Scientists are building in better nanoscale LEDs

A new design for light emitting diodes (LEDs) developed by a team including scientists at the National Institute of Standards and Technology (NIST) can hold the key to overcoming a long-standing limitation in the efficiency of light sources. The concept, demonstrated with microscopic LEDs in the lab, achieves a dramatic increase in brightness and the ability to produce laser light – all features that can make it valuable in a range of large and miniaturized applications.

The team, which also includes scientists from the University of Maryland, Rensselaer Polytechnic Institute and the IBM Thomas J. Watson Research Center, detailed its work in an article published today in the peer-reviewed journal. Science Advances. Their device shows an increase in brightness of 100 to 1,000 times over conventional small, submicron-sized LED designs.

“It’s a new architecture for making LEDs,” said Babak Nikoobakht, of NIST, who introduced the new design. “We use the same materials as in conventional LEDs. The difference in us is their shape.”
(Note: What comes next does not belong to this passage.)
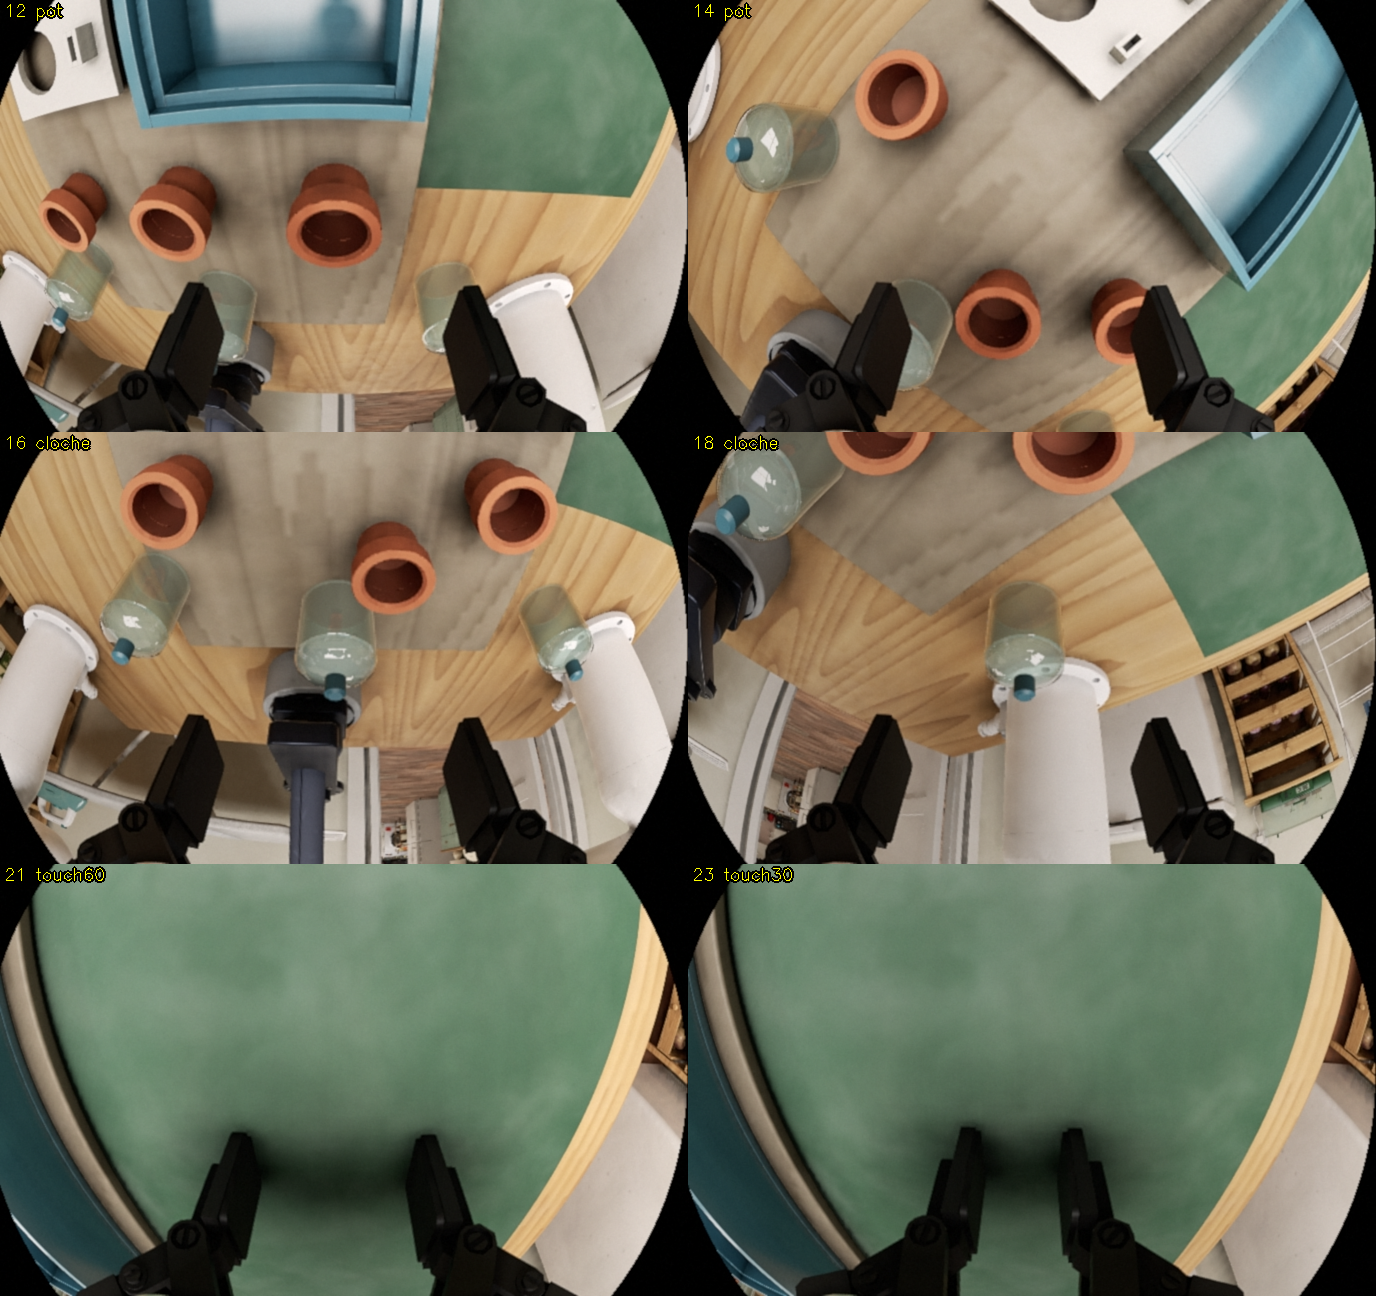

LEDs have been around for decades, but the development of bright LEDs won a Nobel Prize and ushered in a new era of lighting. However, even modern LEDs have a limitation that frustrates their designers. Up to a point, adding an LED makes more electricity shine brighter, but soon the brightness drops, making the LED very inefficient. By the sector called “efficiency drop”, the problem stands in the way of LEDs used in a number of promotional applications, from communication technology to virus killings.

While their new LED design overcomes the efficient drinking, the researchers initially have no goal to solve this problem. Their main goal was to create a microscopic LED for use in very small applications, such as the lab-on-a-chip technology that scientists at NIST and elsewhere are pursuing.

The team experimented with a completely new design for the part of the LED that shines: Unlike the flat, planar design used in conventional LEDs, the researchers built a light source from long, thin zinc oxide strands they called fins. (Long and thin are relative terms: Each fin is only about 5 micrometers in length, and extends about a tenth of the way across an average width of human hair.) Their fin array resembles a thin comb that can expand to areas as large as 1 centimeter or more.

“We saw a fin an opportunity because I thought its elongated shape and large side facets might receive more electric current,” Nikoobakht said. “At first we just wanted to measure how much the new design could take. We started increasing the current and thought we would ride it until it burned out, but it just kept getting happier.”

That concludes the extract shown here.